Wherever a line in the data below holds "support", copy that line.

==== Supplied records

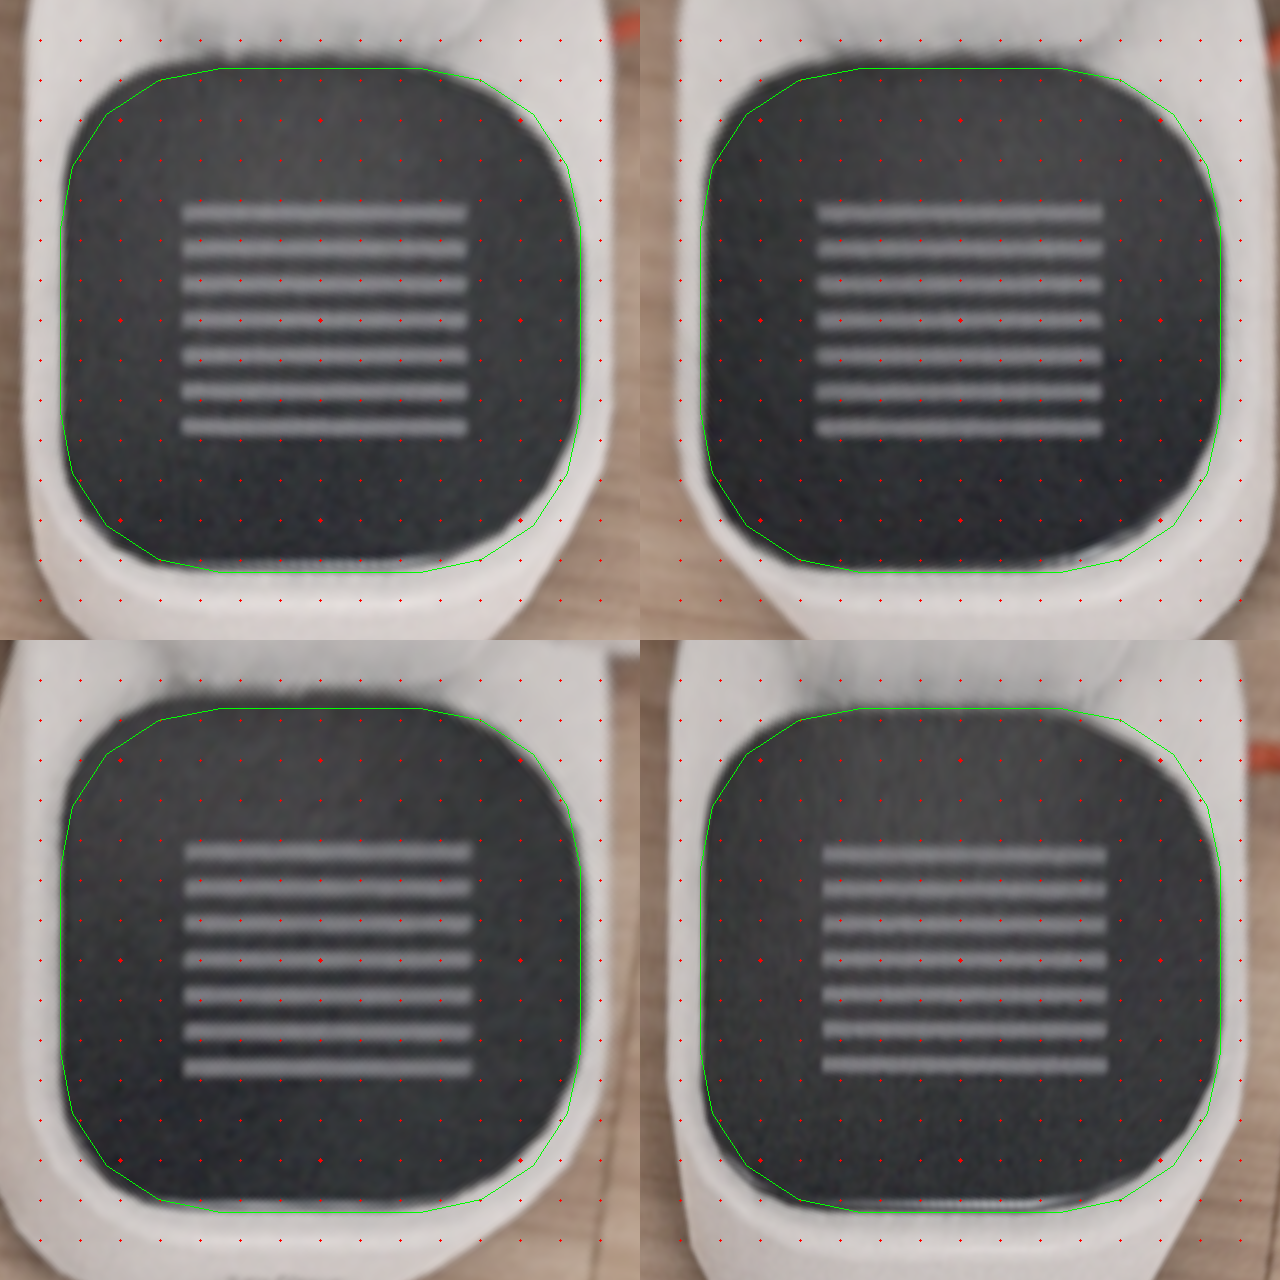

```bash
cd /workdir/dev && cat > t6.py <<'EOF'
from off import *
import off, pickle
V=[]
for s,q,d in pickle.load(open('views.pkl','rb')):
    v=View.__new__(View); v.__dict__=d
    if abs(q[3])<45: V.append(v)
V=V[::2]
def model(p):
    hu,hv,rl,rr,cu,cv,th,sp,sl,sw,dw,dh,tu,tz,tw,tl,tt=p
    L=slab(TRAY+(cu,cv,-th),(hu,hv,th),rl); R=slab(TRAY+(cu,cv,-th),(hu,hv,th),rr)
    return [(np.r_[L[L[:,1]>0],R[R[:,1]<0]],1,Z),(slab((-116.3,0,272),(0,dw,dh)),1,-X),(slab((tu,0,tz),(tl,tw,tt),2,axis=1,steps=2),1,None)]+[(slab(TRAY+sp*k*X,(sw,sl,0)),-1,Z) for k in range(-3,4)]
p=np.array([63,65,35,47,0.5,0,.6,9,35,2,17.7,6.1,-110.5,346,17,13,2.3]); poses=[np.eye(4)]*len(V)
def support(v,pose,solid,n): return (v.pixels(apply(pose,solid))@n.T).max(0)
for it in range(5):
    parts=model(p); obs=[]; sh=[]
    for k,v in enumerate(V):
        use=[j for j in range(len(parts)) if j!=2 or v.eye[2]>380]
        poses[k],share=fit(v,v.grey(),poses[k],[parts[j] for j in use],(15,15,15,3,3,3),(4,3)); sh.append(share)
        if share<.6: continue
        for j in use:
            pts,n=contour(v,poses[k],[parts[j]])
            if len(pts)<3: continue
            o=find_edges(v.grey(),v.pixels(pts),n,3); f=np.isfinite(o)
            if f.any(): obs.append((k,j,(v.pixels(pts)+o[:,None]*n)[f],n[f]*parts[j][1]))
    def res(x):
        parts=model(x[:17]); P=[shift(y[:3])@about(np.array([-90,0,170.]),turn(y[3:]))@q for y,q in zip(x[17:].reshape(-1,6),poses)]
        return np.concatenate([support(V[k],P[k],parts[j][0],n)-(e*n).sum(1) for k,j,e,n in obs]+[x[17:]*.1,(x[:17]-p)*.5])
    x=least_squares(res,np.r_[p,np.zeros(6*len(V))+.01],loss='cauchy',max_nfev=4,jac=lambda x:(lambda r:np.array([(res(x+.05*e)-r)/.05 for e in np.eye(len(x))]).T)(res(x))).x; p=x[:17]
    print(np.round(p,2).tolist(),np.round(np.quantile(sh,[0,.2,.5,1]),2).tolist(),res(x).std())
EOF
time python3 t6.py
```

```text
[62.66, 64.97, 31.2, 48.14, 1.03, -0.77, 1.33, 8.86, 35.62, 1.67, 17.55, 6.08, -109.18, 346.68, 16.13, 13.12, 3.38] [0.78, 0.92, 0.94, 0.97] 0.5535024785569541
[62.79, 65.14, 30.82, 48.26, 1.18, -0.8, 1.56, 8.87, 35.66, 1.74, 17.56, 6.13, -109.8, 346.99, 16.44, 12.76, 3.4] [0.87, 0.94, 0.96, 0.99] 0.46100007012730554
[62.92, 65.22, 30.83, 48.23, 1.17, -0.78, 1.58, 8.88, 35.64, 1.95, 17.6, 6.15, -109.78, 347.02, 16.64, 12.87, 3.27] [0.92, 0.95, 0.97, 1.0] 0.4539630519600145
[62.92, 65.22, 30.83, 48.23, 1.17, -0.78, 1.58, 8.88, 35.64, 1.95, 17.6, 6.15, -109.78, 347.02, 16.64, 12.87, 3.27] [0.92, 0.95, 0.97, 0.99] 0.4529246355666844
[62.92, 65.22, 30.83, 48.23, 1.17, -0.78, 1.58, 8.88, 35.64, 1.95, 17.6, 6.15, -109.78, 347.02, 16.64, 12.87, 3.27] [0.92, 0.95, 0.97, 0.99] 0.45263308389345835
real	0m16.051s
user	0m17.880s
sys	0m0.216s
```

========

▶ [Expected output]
def support(v,pose,solid,n): return (v.pixels(apply(pose,solid))@n.T).max(0)
        return np.concatenate([support(V[k],P[k],parts[j][0],n)-(e*n).sum(1) for k,j,e,n in obs]+[x[17:]*.1,(x[:17]-p)*.5])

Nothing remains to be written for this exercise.